Это довольно странно, но мне ближе и понятнее всего другая вышедшая недавно книга об отце-изменнике. Это написанная Вибке Брунс (Wibke Bruhns) «My Father's Country: The Story of a German Family» (Страна моего отца: история немецкой семьи). Автор рассказывает о своем отце, офицере германской армии времен Второй мировой войны, казненном в 1944 году (Вибке Брунс тогда было шесть лет) за участие в заговоре с целью убийства Гитлера. «Я никогда его не знала, и в результате  он меня совершенно не трогал. Я никогда не скучала по нему», - пишет она о своем детстве. Став взрослой, она с огромным трудом примирилась с тем, что ее семья поддерживала национал-социализм. Но в итоге из-за участия отца в неудачном покушении она стала смотреть на него как на героя, отрекшегося от Гитлера. Она с сожалением говорит со своим мертвым отцом: «Как бы мне хотелось посмеяться вместе с тобой».

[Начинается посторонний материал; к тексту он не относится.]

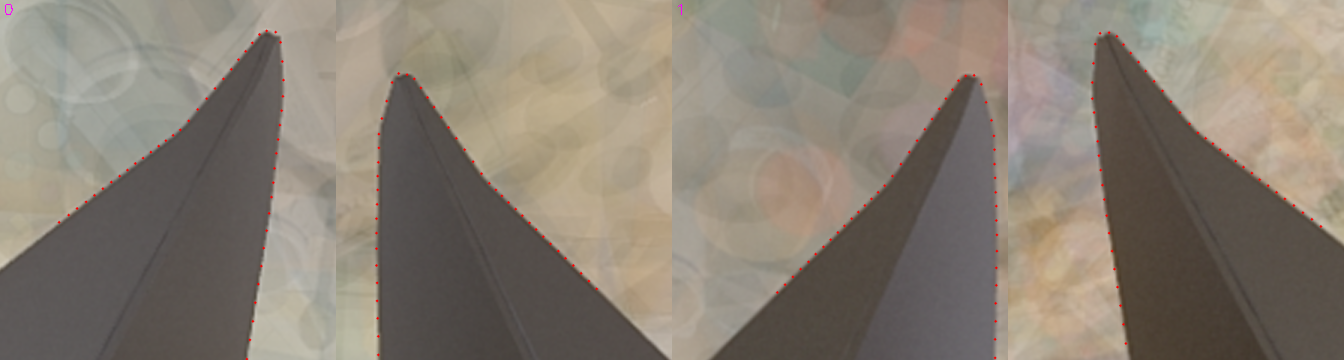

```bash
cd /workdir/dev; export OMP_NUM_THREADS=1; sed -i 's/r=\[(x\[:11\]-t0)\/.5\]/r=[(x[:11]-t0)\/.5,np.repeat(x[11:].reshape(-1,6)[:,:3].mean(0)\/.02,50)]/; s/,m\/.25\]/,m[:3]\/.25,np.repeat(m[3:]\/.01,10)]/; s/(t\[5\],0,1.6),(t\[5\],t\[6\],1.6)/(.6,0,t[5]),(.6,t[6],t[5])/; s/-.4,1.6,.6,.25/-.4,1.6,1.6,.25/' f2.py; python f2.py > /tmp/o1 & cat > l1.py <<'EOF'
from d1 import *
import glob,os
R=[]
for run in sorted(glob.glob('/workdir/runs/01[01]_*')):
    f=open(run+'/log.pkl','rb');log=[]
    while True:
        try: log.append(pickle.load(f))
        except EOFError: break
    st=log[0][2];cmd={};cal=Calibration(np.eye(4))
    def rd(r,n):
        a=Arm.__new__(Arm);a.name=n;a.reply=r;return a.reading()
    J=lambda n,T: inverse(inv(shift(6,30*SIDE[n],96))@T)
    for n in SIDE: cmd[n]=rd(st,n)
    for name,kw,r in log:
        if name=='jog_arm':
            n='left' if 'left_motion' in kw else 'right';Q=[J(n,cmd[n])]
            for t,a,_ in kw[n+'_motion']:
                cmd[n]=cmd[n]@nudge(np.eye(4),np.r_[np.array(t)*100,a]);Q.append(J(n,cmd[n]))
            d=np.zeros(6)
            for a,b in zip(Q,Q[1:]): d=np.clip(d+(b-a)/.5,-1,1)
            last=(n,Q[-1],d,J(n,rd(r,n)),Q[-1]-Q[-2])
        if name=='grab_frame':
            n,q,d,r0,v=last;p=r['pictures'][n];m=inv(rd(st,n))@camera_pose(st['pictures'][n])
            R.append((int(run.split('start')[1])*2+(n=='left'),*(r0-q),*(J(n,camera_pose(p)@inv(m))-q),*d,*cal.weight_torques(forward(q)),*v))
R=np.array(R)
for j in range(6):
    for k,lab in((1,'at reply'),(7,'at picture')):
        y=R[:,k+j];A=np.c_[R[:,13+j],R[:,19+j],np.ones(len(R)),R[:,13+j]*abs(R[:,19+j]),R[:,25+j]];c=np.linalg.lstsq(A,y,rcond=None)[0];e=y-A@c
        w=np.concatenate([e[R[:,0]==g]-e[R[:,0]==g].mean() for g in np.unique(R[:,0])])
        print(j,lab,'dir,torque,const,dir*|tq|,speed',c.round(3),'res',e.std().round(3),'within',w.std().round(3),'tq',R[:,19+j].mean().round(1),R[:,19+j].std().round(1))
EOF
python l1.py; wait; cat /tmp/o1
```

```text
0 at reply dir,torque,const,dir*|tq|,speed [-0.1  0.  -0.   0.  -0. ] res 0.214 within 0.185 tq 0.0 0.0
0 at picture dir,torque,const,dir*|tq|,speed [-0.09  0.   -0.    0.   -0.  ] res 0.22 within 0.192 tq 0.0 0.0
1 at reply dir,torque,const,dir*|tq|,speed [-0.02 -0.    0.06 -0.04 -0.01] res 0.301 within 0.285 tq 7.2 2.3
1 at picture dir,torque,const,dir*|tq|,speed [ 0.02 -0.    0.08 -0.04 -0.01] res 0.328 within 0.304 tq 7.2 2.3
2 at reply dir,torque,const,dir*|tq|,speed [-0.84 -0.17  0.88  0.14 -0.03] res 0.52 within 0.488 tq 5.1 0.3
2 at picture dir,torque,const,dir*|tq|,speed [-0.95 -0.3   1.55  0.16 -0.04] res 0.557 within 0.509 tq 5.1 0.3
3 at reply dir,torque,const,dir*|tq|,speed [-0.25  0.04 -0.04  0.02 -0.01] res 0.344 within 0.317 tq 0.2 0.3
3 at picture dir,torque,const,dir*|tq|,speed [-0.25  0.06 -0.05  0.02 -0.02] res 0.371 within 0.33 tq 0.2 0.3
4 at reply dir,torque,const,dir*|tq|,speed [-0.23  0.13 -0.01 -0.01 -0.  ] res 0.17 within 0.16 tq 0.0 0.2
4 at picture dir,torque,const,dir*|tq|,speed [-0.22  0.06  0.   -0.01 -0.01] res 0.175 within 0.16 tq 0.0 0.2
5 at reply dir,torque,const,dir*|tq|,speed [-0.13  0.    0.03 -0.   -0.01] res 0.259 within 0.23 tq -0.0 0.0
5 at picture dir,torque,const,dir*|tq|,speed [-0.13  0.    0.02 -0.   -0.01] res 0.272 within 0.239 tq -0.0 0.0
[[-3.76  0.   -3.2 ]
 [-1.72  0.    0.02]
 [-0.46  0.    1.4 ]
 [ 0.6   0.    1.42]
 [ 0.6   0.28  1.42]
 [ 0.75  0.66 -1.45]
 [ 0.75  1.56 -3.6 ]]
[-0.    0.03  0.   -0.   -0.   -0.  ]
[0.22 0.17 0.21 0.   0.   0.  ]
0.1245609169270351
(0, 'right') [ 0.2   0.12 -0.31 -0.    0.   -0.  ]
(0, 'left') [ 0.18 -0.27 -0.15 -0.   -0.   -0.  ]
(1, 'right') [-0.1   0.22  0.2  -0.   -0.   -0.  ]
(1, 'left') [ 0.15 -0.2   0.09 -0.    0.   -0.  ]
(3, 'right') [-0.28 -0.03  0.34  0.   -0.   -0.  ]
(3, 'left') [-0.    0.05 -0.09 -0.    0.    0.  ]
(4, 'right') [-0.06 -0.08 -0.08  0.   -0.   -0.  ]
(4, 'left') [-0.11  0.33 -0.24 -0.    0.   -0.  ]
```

Глядя на фотографию своего отца, я понимаю, что смеяться вместе с ним мне было бы трудно. Когда я узнал, как с ним обращались в тюрьме и в ГУЛАГе, моей первой инстинктивной реакцией была ненависть к его мучителям. Но куда я могу направить свой гнев? Сталин давно уже умер, как и его кровожадные приспешники. Советской системы больше нет. Она - лишь память о времени и о политике давно ушедших дней. Но когда я смотрю на его фотографию, где он так молод, у меня возникает странное желание защитить его - как будто он мой сын. Мне больно от того, что он умер от голода и холода, что его похоронили в бескрайней российской тундре, не оставив никакого памятника, никакой надписи. Поэтому я и пишу - чтобы вернуть его обратно из ГУЛАГа, чтобы собрать его жизнь в единое целое из нескольких пыльных клочков бумаги, лежащих в папке на Лубянке, чтобы организовать ему похороны, которых у него не было.